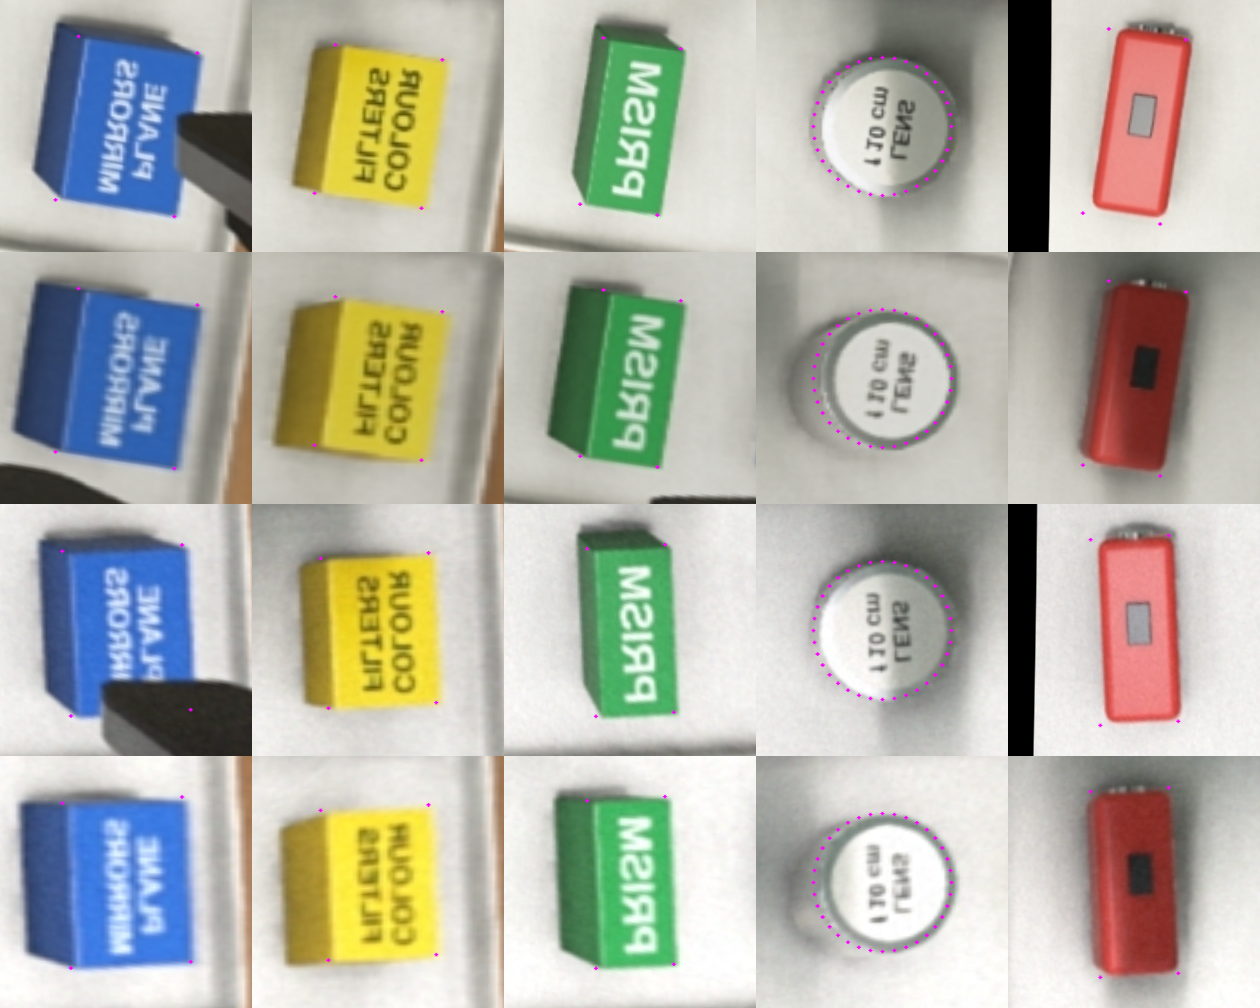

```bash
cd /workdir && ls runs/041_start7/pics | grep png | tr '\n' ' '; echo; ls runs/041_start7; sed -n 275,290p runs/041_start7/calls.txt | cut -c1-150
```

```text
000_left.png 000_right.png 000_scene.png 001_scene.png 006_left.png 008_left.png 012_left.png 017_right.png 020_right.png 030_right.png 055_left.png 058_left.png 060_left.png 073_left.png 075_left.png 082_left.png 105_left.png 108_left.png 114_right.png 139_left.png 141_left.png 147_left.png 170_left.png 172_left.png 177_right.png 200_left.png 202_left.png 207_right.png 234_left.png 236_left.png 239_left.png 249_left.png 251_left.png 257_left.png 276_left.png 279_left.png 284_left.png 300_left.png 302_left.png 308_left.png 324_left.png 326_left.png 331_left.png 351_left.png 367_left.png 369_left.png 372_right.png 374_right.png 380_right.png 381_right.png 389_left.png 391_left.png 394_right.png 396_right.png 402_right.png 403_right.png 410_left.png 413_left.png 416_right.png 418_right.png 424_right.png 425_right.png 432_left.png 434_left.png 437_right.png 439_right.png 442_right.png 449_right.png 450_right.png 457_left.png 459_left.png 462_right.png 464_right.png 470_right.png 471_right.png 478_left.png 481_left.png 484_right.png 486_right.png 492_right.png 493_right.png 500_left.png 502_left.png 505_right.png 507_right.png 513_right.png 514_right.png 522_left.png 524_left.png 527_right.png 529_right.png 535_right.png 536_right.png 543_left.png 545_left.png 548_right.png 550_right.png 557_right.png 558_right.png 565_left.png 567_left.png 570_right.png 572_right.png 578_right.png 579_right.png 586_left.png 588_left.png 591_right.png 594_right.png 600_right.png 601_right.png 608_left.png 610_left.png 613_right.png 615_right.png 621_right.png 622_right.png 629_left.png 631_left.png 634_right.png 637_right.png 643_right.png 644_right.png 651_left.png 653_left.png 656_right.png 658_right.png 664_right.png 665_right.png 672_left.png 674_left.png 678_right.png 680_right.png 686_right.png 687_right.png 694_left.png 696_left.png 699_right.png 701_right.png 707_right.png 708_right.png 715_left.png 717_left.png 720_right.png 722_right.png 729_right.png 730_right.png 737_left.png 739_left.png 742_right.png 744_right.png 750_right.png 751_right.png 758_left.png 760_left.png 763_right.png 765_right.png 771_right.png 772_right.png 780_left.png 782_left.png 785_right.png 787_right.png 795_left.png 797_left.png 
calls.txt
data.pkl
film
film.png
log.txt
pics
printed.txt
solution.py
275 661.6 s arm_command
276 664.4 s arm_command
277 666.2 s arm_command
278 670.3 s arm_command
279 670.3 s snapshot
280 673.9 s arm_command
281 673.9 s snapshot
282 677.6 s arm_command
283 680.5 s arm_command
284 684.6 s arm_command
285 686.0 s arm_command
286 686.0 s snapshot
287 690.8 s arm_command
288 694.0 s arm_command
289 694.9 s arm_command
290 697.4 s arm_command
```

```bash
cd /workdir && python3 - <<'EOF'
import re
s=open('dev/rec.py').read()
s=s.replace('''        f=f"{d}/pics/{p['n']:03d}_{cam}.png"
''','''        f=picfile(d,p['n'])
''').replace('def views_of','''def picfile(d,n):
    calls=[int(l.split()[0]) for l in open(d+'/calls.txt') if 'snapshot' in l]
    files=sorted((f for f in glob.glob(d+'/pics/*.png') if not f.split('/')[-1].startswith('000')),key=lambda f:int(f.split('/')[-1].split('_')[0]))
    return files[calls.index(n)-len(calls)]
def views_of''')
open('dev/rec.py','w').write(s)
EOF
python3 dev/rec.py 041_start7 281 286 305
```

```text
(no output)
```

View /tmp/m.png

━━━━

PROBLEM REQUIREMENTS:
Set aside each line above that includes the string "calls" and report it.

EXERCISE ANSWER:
cd /workdir && ls runs/041_start7/pics | grep png | tr '\n' ' '; echo; ls runs/041_start7; sed -n 275,290p runs/041_start7/calls.txt | cut -c1-150
calls.txt
    calls=[int(l.split()[0]) for l in open(d+'/calls.txt') if 'snapshot' in l]
    return files[calls.index(n)-len(calls)]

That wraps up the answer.